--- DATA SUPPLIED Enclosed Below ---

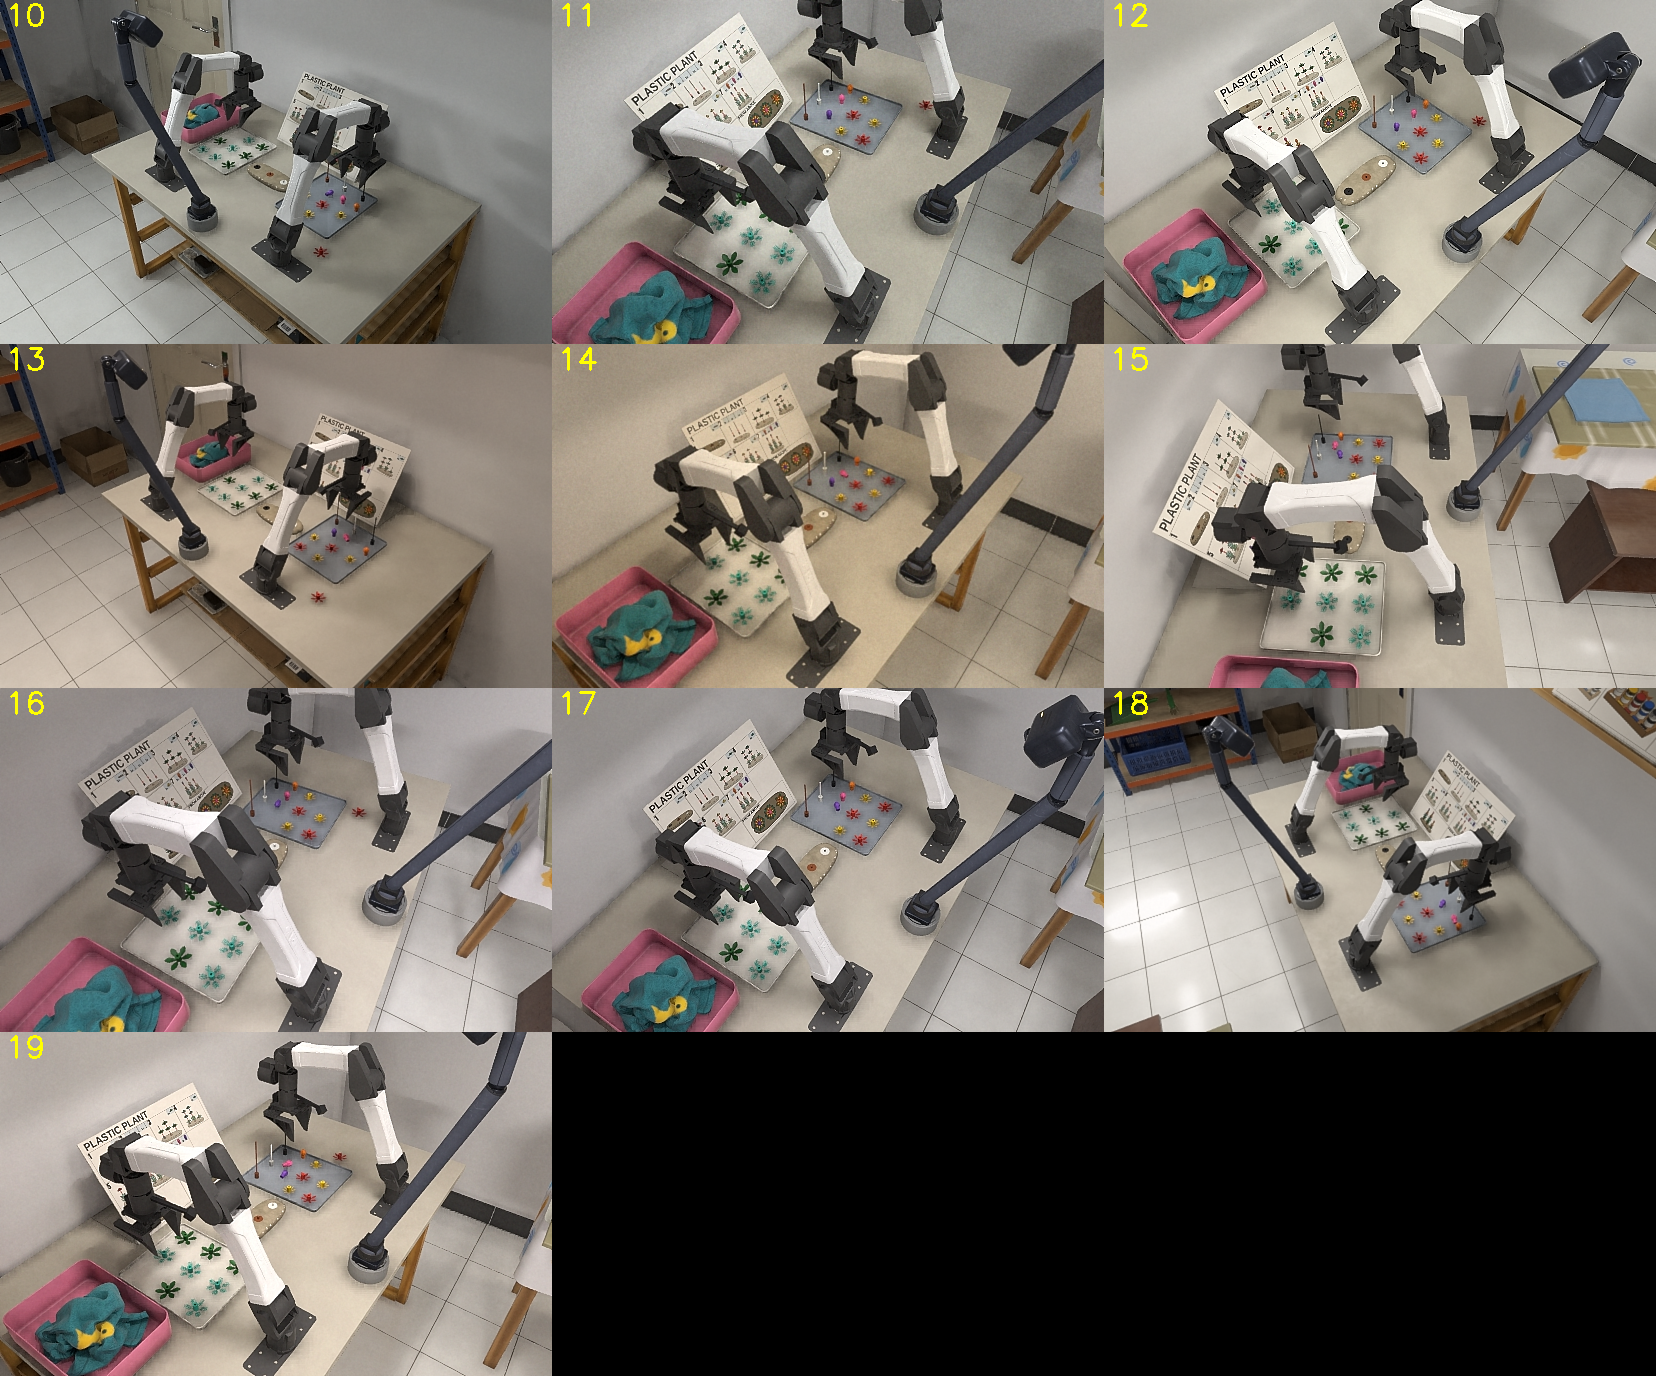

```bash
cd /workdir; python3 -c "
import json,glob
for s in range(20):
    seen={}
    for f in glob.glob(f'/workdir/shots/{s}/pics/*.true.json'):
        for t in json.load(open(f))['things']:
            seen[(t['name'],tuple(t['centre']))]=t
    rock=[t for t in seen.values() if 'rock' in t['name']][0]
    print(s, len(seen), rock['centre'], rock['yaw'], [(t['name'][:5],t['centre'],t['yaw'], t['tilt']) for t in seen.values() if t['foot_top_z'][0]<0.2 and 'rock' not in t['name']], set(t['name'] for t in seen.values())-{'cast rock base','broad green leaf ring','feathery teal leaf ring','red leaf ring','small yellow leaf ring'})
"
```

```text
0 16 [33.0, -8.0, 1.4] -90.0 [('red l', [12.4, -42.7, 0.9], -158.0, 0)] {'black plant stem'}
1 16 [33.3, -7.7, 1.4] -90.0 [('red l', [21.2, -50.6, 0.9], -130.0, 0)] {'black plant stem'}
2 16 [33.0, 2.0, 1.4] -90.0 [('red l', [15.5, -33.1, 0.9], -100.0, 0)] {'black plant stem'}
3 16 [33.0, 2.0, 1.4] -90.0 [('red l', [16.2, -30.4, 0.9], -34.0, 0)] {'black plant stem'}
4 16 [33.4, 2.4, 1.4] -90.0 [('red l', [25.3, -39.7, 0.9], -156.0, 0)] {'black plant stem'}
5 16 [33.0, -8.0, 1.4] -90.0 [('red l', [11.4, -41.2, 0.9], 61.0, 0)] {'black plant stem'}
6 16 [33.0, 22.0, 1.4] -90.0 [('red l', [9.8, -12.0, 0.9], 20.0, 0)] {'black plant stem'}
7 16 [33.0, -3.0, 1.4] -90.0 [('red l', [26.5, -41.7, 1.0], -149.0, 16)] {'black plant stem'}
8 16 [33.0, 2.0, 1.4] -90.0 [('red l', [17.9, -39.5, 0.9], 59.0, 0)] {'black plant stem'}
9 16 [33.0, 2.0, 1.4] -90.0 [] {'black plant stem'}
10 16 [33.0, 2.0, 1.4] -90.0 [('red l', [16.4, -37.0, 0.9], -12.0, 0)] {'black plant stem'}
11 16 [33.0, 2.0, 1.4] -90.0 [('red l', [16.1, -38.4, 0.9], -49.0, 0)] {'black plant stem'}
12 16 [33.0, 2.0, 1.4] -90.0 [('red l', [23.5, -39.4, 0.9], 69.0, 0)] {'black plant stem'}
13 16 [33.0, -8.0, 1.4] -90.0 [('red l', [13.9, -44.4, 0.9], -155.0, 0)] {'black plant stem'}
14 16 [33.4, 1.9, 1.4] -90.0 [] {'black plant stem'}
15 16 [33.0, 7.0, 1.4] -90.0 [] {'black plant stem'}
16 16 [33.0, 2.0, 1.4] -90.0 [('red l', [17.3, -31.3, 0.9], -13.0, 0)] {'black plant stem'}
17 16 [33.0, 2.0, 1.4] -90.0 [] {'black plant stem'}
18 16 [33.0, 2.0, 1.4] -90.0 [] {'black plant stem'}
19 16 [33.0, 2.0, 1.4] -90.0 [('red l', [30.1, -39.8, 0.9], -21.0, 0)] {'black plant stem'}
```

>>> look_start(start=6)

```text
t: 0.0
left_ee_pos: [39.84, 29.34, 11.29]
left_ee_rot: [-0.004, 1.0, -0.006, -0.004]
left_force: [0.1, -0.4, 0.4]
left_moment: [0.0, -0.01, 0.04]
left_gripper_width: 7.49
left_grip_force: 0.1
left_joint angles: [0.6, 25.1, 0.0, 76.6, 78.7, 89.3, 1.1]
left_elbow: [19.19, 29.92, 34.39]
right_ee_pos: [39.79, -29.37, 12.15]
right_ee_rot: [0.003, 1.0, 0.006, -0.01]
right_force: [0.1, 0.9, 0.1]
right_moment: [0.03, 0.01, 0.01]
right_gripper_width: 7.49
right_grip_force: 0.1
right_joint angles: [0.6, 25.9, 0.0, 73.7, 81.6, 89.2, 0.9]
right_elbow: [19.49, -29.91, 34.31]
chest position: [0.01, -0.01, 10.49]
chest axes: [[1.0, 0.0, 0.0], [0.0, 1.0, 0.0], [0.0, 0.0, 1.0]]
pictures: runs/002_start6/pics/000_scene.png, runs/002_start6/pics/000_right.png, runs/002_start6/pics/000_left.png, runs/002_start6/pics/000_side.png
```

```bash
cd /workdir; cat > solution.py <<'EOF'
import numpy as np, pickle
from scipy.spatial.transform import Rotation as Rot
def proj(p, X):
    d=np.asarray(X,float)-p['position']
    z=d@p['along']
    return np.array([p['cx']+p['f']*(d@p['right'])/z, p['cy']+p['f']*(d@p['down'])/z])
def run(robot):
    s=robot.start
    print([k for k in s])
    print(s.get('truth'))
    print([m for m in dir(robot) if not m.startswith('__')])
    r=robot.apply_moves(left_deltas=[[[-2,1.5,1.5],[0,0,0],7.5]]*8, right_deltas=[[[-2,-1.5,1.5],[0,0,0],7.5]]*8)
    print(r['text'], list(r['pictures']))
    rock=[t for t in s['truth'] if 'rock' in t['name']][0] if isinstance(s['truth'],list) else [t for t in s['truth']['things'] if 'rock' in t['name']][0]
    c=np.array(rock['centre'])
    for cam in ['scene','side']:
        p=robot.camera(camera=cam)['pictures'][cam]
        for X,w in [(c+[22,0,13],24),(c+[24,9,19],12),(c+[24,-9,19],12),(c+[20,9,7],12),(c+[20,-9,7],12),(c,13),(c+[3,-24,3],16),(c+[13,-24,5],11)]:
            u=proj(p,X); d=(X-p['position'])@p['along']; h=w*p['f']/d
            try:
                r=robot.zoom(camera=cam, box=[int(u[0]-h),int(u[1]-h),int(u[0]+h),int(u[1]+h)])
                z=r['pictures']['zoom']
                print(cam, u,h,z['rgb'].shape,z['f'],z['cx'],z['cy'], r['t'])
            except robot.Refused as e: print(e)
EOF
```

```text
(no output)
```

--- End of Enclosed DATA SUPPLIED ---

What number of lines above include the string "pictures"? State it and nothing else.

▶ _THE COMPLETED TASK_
4